Re: Bag of Tricks: Choosing actions via the matching law

"baylor" <[EMAIL PROTECTED]> wrote in message
news:[EMAIL PROTECTED]
> "Bryan" <[EMAIL PROTECTED]> wrote:
> > Totally agree. The wizard game is an "n-armed bandit problem", where the
> > analogy is in putting your money in a set of slot machines where you
must
> > learn the payoff over a sequence of tries. Perhaps read:
>
> Um, not exactly...
>
> Well, sorta. Here's the deal for people who aren't PhDs in AI. AI is
> an engineering discipline mostly concerned with finding the one true
> answer to a finite, non-changing problem using math. The goal in AI is
> to find perfect answers
>
> Psychology is a science that seeks to explain how things really work.
> For humans and anyone wanting to simulate humans (ie, games), the
> perfect answer isn't always the best answer and often isn't
> achievable. And recent studies have shown that, in real world
> settings, human decision making processes are often more successful
> than engineering solutions like GAs, ANNs, DTs, linear multiple
> regression, etc.
>
> So given an n-armed bandit (a slot machine), infinite time, infinite
> resources, no penalty for play and no change in anything, you could
> get accurate probability distributions using Q-learning or, if you
> have a model, TDL or ADP
>
> However, in the real world, you have limits - you don't have that much
> money, you can't use all the machines (lest you get evicted from the
> casino), the machines are moved weekly and some of the networked ones
> change probabilities every few hours. So in real world settings for
> common tasks, the AI approach wouldn't work. But if you applied an RL
> to a domain you had full control over and which was small/simple
> enough or given infinite resources, you could use it
>
> Back to the point, i'm assuming the point of a game is to have an NPC
> wizard act like another human. If the wizard has an "AI" brain, he'll
> generate very artificial behaviors which make it obvious that, while
> it might look like a human, it's really just another damn piece of
> software. Whereas if you use the psychology stuff (study of how humans
> work, not how to get the "best" answers), the NPC could be as "stupid"
> as the player or opponents you might find online
>
> So Brian is right that this could be dealt with using AI (the field)
> techniques, but that wouldn't result in AI (software acting human)
>
> -b

The point you made about the problem dynamically changing is a good one, and
I think this explains well why Falk and I saw the matching law as
inconsistent with the strategy of reducing exploration and sticking to the
best option as time goes on.

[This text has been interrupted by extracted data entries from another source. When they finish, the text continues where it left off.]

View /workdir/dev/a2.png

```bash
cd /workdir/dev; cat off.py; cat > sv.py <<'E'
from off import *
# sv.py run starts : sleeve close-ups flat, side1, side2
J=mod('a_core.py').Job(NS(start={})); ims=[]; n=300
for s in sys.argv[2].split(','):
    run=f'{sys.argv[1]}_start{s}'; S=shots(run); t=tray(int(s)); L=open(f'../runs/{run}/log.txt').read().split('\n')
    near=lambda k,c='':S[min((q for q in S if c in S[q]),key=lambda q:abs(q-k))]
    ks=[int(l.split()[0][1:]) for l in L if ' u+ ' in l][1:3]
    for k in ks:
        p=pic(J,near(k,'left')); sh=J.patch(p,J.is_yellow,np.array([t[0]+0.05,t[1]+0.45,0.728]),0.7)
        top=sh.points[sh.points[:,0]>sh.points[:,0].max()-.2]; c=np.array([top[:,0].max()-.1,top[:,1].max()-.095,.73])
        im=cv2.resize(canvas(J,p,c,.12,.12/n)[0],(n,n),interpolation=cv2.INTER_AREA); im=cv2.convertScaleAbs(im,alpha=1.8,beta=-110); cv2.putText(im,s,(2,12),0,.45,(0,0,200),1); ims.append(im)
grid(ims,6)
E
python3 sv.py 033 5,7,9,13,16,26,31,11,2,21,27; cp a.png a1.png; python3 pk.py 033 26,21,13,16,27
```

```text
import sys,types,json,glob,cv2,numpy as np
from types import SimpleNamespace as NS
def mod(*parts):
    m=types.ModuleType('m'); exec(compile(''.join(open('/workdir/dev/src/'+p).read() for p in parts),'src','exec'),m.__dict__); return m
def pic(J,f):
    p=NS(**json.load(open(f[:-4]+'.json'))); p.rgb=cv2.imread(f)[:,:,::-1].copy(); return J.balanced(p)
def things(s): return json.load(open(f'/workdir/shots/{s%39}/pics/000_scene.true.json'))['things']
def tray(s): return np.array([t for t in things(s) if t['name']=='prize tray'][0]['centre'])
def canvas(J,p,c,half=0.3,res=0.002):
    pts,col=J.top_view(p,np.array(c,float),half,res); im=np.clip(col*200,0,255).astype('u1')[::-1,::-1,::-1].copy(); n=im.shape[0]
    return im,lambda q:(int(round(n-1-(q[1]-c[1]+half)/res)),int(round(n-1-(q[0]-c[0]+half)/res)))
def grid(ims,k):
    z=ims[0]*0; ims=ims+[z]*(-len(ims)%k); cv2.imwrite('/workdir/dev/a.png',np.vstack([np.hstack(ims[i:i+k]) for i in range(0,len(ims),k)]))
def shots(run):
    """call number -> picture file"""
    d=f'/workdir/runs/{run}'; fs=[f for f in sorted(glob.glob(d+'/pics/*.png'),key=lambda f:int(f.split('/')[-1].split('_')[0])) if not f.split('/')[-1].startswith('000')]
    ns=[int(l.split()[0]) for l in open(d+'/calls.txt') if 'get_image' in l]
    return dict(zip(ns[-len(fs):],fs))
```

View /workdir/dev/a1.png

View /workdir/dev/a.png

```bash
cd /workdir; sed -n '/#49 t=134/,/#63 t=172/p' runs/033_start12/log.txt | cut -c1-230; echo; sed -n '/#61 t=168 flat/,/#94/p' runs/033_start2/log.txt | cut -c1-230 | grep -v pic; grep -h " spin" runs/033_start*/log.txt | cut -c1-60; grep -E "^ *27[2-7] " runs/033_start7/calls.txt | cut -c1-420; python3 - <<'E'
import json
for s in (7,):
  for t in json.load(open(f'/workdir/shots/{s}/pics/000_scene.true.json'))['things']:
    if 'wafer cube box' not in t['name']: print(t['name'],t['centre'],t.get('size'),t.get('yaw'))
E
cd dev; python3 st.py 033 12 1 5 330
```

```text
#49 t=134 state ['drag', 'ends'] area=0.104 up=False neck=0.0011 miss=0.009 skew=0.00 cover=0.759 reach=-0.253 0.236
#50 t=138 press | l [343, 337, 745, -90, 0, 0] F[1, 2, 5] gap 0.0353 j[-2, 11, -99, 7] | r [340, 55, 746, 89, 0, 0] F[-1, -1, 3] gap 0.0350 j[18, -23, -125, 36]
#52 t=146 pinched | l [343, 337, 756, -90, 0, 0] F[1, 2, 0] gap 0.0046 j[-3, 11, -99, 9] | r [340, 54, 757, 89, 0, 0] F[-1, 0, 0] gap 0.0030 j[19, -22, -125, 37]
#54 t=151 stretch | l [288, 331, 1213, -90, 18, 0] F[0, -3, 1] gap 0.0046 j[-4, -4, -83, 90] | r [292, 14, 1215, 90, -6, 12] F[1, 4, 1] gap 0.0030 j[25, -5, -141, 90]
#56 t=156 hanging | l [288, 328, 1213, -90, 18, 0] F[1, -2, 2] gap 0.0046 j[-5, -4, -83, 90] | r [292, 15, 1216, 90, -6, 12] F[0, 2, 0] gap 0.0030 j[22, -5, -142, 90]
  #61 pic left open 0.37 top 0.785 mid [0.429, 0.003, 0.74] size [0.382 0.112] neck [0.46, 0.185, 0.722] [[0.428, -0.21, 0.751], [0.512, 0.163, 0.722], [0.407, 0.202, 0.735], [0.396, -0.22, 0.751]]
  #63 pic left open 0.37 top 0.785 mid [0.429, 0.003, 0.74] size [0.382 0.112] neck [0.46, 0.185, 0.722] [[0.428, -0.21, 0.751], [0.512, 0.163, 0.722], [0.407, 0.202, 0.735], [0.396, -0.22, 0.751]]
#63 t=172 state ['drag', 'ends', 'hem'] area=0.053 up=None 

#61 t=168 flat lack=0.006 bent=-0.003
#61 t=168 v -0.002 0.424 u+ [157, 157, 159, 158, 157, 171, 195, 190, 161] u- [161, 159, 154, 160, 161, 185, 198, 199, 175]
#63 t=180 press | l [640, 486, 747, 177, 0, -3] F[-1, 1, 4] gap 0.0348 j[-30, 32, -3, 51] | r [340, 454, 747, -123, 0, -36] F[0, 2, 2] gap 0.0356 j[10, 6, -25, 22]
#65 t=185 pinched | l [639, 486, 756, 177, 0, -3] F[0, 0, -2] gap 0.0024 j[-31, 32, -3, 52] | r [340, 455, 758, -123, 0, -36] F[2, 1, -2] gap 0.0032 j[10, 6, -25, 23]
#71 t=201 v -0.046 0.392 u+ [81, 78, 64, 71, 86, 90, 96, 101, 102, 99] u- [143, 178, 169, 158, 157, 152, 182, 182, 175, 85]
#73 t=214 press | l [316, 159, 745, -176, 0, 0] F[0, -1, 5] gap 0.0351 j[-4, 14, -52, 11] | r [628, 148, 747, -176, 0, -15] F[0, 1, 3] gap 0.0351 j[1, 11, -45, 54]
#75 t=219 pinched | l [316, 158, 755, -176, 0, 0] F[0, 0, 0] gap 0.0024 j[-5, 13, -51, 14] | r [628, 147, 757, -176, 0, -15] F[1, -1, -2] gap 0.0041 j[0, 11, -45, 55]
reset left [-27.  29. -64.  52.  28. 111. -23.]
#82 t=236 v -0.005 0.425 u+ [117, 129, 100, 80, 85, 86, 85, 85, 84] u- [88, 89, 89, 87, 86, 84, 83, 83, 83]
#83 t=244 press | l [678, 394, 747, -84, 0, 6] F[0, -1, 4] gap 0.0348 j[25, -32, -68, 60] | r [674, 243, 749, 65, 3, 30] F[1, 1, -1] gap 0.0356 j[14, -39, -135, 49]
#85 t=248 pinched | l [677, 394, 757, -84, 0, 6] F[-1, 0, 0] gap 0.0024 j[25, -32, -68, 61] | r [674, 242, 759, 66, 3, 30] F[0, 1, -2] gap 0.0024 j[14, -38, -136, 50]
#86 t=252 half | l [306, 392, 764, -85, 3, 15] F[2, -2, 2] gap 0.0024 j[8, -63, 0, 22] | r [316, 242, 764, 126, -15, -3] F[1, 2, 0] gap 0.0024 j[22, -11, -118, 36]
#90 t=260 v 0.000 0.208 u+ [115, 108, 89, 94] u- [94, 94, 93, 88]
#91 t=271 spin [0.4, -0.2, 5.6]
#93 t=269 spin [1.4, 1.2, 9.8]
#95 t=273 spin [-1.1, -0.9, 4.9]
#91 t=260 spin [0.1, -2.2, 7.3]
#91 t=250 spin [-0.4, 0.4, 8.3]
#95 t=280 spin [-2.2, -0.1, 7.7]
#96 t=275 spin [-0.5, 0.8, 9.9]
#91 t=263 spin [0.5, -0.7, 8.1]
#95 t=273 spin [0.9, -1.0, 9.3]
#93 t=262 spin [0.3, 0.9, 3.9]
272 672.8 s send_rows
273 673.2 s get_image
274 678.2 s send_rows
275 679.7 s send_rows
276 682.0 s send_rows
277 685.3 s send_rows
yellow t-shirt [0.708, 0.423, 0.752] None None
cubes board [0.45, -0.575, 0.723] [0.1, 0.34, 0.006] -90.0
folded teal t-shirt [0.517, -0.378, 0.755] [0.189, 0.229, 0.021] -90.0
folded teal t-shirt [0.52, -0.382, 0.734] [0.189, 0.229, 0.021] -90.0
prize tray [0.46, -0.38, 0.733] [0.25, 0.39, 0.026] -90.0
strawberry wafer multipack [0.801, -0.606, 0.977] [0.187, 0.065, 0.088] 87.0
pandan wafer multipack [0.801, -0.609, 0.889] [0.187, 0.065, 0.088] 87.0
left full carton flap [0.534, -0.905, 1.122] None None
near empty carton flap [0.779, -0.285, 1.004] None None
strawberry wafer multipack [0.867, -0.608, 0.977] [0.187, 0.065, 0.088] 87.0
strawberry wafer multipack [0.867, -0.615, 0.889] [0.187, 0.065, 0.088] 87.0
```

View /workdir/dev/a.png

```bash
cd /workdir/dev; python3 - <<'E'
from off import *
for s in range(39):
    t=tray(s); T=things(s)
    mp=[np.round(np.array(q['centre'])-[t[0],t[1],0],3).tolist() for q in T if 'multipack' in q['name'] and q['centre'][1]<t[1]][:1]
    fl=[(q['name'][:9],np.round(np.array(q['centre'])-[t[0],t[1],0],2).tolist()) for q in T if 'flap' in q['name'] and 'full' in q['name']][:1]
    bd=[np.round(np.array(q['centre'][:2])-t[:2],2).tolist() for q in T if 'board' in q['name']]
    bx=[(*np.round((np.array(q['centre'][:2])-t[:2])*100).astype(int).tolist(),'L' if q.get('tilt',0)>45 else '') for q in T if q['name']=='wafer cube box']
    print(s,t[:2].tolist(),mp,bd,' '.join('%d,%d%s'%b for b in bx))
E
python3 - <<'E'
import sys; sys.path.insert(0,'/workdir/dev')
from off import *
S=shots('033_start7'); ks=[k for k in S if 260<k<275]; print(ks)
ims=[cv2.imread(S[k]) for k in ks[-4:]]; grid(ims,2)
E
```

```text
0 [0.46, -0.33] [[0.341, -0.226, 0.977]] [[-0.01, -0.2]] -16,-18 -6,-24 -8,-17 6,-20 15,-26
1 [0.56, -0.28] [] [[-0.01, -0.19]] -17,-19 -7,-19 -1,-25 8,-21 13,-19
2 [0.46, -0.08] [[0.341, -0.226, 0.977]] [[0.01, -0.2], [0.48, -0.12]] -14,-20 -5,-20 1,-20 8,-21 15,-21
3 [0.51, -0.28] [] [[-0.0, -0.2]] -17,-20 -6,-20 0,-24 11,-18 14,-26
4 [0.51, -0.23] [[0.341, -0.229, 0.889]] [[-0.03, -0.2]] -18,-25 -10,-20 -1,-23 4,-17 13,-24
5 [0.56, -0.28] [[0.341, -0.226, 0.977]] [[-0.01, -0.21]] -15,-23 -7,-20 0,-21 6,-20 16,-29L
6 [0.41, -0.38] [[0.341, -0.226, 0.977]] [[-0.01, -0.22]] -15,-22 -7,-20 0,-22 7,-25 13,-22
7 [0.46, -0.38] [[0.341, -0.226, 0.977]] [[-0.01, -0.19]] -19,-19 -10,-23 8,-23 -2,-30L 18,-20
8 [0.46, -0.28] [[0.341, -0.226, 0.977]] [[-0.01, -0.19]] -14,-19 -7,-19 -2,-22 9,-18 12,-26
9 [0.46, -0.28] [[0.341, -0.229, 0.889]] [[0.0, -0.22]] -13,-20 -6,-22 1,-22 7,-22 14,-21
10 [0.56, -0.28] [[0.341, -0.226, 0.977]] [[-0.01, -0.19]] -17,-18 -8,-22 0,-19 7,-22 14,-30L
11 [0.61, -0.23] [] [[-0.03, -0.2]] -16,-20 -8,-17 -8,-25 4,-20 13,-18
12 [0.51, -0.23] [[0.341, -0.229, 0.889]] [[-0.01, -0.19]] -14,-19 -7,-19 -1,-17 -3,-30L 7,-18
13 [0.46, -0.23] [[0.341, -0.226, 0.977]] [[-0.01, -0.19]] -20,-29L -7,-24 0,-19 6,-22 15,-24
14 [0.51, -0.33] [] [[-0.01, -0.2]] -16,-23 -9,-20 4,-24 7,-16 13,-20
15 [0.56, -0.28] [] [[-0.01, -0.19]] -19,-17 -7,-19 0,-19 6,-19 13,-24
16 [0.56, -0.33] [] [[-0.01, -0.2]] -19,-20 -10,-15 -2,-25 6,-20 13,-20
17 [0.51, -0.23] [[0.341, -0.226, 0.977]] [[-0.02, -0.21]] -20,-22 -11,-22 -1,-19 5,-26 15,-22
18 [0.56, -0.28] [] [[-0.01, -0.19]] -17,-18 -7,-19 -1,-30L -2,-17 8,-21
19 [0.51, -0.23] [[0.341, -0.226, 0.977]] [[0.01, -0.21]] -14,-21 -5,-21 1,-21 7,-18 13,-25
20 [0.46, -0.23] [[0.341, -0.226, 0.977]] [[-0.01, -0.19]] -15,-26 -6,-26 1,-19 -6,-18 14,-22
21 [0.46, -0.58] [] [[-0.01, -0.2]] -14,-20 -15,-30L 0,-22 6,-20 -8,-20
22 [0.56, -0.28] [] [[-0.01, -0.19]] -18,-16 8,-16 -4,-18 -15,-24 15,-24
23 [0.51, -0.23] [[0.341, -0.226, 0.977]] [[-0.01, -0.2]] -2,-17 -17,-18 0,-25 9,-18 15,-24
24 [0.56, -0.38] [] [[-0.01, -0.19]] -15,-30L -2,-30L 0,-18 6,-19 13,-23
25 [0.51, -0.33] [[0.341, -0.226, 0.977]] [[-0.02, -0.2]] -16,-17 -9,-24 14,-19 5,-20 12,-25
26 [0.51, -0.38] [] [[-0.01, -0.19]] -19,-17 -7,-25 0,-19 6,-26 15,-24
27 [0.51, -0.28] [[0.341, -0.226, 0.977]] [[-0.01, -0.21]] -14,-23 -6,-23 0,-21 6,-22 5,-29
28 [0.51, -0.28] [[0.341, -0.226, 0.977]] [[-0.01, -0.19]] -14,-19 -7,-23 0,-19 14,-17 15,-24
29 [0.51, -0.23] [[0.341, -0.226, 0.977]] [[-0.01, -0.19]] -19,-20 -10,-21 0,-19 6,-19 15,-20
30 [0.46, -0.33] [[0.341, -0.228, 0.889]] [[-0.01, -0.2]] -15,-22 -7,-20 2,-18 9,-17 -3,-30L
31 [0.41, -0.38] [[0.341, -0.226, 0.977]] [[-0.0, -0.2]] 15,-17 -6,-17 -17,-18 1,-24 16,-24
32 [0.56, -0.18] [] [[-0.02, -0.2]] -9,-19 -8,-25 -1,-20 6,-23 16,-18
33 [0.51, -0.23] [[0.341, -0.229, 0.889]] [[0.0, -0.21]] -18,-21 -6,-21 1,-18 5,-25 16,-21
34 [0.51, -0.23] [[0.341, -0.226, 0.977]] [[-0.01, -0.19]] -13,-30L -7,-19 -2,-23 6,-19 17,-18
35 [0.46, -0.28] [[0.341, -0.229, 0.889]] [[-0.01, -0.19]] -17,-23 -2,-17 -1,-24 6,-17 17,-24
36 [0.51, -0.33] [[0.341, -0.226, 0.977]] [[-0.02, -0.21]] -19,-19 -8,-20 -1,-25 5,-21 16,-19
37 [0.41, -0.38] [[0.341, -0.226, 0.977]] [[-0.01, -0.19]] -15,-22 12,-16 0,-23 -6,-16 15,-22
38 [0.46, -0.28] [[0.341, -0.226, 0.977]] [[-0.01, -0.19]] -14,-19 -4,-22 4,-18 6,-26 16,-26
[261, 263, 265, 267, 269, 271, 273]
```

It would be nice if there were results for the
n-armed bandit strategies using payoff probabilities that vary over time
instead of being fixed. (I suppose this is what the basketball players are
up to when they encounter different games with different opponents). In this
situation, the amount of exploration should reach a plateau according to the
rate of change of the environment. I wonder if these results would be
consistent with the matching law? If this is the case, we would have both AI
researchers and experimental psychologists converging on the same law.

Being no expert i don't have an answer to this. While there doesn't seem to
be a provably optimal solution for the static version of the problem, one
popular strategy is to use a Boltzmann Distribution
(http://www-anw.cs.umass.edu/~rich/book/2/node4.html) over the actions. This
formula has a temperature parameter that can be used to vary between random
selection of actions and selection of the current best action. In the
dynamic problem, one would expect this temperature to be controlled so as to
start high and converge on a plateau somewhere. The Boltzmann formula
"looks" somewhat similar to the matching law but it is not the same. Whether
there are experimental comparisons out there, who knows.